Я думал, что иду по набережной Константинополя, города, который с детства казался мне воротами в экзотику Востока, и о том, что, несмотря на обед, проглоченный в палатке на Таксиме, мне все же отчаянно хочется есть.

Вдруг произошло маленькое чудо: уже несколько минут я вертел в кармане шинели какую-то скомканную бумажку и уже хотел ее выбросить, как вдруг понял, что скатанный шариком комок — банковый билет. Я тщательно разгладил шарик, — действительно, двадцать пять пиастров! Четверть лиры или десять баранок, посыпанных семитати! Я немедленно купил три баранки, пахнувшие бараньим салом, и с жадностью съел их.

Ноябрьское солнце спускалось все ниже, синие тени домов пересекали набережную, вверху, на горе, розовым костром горел, освещенный косыми лучами, выстроенный на черном пустыре, высокий и узкий, как доска, пятиэтажный дом. В те годы таких пожарищ с обуглившимися стенами полуразрушенных домов, с терриконами таинственного мусора и глубокими ямами, наполненными зеленой стоячей водой, в Константинополе было много. Говорили, что из суеверия турки не любили строиться на местах бывших пожарищ.

Меня охватило странное ощущение нереальности и призрачности окружающего мира. Не связанные друг с другом, отрывочные мысли рождались в голове. Я пытался сосредоточиться и не мог. Каждое новое мгновение целиком овладевало мною, я жил только им, только тем, что в данную минуту видели мои глаза. В мозгу отпечатывались один за другим случайные образы. Широкий каменный порог с глубокой выемкой посередине, как будто раздавленный окованной железом дверью, заменялся новым образом: пальма, разметавшая ветки над гребнем стены, усыпанной битым стеклом; черная фигура женщины, глаза, сверкнувшие сквозь сетку чадры; груда мусора, сваленная прямо посередине улицы, и на самой вершине груды — погнутая труба сломанного граммофона; солнечный луч, загоревшийся в окне под самой крышей. Я не помню, как после долгого подъема в гору я вышел на большой черный пустырь. Со всех сторон поднимались обуглившиеся скелеты домов, разрушенные стены оскалили на фоне уже темнеющего неба каменные клыки.

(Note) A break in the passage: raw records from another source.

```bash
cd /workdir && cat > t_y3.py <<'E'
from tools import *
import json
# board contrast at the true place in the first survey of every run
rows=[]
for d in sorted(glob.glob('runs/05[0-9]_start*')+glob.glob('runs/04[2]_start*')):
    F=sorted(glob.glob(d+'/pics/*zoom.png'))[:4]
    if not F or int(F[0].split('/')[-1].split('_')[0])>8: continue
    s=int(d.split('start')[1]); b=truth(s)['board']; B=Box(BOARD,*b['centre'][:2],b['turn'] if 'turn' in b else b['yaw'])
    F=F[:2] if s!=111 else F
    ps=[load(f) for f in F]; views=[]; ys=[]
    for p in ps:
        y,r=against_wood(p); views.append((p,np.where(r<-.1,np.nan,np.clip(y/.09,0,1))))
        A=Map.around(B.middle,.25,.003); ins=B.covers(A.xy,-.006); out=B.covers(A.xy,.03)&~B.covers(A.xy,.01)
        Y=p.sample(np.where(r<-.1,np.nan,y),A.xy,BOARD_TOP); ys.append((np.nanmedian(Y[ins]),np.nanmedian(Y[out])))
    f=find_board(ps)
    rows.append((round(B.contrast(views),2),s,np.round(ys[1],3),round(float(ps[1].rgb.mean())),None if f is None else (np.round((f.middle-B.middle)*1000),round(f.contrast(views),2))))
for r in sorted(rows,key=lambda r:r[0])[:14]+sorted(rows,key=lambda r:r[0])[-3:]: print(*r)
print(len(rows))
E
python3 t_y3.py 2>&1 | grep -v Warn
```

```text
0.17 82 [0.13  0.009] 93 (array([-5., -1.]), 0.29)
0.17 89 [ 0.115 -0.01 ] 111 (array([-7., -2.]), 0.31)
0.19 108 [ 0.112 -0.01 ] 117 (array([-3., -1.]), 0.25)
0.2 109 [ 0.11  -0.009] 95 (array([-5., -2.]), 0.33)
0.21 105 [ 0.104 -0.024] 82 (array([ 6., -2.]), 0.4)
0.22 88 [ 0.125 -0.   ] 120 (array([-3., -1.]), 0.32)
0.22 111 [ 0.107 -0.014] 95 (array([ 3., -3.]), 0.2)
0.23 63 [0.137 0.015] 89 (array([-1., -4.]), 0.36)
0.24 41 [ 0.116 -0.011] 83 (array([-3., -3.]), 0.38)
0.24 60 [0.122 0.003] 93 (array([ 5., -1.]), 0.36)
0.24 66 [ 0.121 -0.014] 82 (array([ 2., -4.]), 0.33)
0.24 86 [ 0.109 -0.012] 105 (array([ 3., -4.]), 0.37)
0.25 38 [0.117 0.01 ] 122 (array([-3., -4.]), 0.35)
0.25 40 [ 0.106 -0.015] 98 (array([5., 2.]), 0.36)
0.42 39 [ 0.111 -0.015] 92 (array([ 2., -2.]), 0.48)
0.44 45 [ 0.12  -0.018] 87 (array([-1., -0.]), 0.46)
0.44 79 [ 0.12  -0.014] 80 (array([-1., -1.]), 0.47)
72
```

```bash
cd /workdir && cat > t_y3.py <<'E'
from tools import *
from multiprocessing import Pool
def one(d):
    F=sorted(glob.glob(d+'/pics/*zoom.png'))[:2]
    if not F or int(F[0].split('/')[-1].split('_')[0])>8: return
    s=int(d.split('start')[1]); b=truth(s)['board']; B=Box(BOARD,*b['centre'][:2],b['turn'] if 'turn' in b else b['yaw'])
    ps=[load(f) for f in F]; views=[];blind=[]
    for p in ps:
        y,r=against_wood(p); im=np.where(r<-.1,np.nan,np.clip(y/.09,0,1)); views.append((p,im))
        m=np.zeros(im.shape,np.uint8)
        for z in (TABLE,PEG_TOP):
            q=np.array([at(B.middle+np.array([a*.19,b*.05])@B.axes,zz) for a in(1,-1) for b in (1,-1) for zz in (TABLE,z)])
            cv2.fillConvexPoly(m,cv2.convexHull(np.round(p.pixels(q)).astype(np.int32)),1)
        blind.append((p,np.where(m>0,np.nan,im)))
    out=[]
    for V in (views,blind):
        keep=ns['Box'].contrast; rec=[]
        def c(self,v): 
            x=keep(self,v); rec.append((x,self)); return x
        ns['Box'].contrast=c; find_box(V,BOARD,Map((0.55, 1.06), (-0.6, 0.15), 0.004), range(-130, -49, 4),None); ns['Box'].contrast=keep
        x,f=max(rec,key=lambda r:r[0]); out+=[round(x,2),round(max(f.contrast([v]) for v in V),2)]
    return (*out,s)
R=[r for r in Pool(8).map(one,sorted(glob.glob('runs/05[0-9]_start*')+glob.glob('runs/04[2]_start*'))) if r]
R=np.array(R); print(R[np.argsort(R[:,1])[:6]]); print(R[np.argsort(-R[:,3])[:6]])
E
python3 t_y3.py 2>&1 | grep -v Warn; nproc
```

Далеко внизу, светлее сумрачных берегов, отражая темно-розовые облака, лежал стеклянный Босфор. Посередине рейда стоял английский дредноут, по самую палубу ушедший в неподвижную воду. На востоке, на азиатском берегу, чернели кипарисы скутарийского кладбища, сливаясь с холодным небом. Над черной необрушившейся стеной показался тонкий серп молодого месяца.

Я присел отдохнуть на груду каменных плит. Вдалеке, внизу, зажглись огни большого города, рассыпанные, как горошины по полу. Оттуда, из глубины, доносился ко мне ровный и непрерывный гул. Я услышал за спиною шаги и, обернувшись, увидел фигуру Герша, с трудом пробиравшегося между куч мусора. Герш остановился шагах в десяти и долго смотрел на медленно угасающий Босфор. Лица его я не видел. Небольшой камень сорвался у меня из-под ноги и, шурша, скатился в яму. Лицеист повернул лицо в мою сторону, коротко блеснули стекла очков, он долго всматривался и наконец сказал:

— Это вы, Андреев? Так темно, что ничего не разберешь. Вы тоже открыли этот пустырь?